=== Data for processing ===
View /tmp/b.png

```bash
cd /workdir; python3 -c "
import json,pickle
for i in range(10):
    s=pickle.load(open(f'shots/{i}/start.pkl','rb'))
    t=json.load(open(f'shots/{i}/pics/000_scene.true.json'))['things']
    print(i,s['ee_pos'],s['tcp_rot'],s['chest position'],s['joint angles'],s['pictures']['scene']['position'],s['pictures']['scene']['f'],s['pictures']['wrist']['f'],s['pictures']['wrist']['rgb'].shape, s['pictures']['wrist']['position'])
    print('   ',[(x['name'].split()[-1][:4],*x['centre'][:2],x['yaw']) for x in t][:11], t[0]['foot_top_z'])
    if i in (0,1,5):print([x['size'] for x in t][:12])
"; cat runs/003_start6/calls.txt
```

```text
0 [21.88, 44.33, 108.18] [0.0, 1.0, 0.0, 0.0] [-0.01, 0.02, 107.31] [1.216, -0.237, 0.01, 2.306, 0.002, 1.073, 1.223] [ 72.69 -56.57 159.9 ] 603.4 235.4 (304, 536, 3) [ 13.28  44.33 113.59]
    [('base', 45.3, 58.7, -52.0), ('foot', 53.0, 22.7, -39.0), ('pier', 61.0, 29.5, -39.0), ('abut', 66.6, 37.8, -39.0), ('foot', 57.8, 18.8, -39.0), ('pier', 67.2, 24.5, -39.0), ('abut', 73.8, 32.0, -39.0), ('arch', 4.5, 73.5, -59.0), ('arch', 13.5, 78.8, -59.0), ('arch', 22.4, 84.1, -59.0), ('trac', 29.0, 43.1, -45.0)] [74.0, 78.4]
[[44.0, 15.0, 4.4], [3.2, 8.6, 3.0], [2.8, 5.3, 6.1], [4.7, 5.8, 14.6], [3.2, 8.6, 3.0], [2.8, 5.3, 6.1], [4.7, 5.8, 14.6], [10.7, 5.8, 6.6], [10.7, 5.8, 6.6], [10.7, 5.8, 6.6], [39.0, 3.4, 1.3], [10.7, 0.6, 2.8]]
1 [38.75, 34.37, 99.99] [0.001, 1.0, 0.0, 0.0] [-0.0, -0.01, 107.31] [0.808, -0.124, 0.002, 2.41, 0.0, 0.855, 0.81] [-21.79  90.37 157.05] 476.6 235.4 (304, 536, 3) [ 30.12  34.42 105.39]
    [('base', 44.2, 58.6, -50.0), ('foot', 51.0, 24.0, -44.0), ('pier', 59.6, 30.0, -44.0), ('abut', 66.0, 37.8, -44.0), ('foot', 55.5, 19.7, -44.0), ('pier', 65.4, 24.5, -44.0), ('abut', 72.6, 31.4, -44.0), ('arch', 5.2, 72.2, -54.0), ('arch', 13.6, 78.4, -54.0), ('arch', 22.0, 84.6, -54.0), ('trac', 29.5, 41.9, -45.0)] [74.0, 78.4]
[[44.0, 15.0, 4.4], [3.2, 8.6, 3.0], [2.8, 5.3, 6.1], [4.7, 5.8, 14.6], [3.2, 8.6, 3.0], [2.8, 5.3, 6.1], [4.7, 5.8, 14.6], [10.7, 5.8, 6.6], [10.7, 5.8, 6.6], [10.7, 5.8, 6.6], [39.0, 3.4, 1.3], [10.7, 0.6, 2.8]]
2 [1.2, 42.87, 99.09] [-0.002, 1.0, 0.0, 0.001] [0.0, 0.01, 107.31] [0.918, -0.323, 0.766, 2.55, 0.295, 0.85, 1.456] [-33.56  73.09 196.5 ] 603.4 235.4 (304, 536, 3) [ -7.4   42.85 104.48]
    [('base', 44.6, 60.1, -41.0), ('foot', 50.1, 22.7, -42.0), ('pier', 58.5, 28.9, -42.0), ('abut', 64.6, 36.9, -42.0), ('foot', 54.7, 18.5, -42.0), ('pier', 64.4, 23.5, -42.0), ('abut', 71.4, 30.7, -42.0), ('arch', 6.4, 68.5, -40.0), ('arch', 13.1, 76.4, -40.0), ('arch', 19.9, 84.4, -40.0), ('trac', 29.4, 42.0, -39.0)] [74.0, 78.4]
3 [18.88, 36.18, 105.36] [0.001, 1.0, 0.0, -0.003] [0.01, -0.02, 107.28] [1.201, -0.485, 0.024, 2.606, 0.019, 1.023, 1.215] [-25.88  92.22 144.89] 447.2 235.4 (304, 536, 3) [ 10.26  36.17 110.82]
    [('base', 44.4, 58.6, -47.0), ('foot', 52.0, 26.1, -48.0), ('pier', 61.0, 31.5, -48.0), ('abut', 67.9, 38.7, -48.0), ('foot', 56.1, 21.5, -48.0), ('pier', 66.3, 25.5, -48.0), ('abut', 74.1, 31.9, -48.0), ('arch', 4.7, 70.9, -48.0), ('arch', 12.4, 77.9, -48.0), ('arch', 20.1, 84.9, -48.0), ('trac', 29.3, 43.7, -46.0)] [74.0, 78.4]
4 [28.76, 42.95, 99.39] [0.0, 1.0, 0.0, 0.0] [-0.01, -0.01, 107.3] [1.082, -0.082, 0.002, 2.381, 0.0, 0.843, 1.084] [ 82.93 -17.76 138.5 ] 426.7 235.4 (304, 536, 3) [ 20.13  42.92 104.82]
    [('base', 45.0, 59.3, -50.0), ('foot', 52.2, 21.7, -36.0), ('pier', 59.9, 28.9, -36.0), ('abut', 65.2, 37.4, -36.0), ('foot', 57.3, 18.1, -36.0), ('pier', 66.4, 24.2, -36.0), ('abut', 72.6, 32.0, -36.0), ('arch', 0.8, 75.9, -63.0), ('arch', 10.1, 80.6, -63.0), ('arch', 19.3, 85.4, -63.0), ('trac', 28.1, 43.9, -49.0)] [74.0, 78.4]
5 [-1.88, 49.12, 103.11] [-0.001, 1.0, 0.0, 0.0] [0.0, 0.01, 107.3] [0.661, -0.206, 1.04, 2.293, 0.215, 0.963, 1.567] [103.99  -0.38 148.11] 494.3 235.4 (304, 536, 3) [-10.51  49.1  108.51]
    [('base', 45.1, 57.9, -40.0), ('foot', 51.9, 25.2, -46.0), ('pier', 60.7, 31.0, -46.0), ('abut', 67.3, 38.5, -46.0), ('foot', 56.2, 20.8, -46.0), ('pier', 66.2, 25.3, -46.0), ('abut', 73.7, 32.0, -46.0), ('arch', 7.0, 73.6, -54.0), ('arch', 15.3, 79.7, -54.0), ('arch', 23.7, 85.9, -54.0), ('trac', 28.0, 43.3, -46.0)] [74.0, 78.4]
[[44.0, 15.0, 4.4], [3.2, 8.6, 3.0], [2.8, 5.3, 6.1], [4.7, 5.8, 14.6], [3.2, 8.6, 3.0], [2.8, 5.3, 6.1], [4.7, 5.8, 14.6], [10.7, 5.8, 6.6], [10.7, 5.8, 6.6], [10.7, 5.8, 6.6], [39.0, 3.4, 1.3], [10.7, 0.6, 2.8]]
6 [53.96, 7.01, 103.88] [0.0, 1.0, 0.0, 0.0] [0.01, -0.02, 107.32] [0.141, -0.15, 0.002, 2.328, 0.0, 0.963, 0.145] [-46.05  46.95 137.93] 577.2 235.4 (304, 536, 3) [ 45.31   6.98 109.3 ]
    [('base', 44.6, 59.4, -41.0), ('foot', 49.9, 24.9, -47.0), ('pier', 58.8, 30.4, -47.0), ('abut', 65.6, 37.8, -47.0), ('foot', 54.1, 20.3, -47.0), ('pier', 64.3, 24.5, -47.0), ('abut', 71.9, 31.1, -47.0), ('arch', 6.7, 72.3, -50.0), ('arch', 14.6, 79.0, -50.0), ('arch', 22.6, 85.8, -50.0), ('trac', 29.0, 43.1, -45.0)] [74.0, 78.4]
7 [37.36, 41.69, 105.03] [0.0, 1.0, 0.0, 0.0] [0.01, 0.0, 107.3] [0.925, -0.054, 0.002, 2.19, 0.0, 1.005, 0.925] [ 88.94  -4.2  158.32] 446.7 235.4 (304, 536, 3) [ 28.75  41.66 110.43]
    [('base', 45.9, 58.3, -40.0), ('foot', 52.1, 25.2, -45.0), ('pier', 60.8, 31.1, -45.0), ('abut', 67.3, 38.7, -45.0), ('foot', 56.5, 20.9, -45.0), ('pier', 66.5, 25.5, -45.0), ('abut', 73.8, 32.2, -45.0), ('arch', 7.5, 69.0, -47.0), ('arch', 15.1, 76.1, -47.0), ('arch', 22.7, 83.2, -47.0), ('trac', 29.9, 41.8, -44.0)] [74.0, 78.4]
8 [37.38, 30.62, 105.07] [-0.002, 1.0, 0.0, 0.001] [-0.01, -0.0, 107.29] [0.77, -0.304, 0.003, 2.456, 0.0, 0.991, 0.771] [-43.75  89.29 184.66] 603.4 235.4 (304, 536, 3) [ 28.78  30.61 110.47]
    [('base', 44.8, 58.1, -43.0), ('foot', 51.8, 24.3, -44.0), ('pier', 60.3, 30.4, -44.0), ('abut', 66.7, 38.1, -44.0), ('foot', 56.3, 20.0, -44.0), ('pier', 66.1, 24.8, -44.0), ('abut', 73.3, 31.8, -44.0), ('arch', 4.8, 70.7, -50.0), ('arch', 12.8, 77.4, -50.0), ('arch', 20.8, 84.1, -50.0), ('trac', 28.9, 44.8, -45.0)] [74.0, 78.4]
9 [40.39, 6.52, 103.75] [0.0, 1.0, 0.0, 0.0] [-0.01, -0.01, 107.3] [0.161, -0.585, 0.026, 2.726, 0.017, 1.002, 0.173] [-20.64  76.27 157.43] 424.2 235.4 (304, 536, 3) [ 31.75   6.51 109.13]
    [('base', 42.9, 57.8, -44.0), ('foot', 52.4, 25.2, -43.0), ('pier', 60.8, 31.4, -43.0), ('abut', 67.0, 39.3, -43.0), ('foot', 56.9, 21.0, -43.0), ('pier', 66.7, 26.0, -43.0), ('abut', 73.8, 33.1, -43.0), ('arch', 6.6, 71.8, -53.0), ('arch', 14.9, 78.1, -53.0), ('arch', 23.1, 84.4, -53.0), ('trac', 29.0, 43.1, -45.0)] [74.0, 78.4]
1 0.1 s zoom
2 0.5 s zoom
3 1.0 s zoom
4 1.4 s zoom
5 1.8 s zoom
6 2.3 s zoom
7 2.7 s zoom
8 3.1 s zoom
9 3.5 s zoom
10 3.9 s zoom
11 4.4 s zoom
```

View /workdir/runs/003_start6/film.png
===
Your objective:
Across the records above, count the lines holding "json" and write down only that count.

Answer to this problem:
2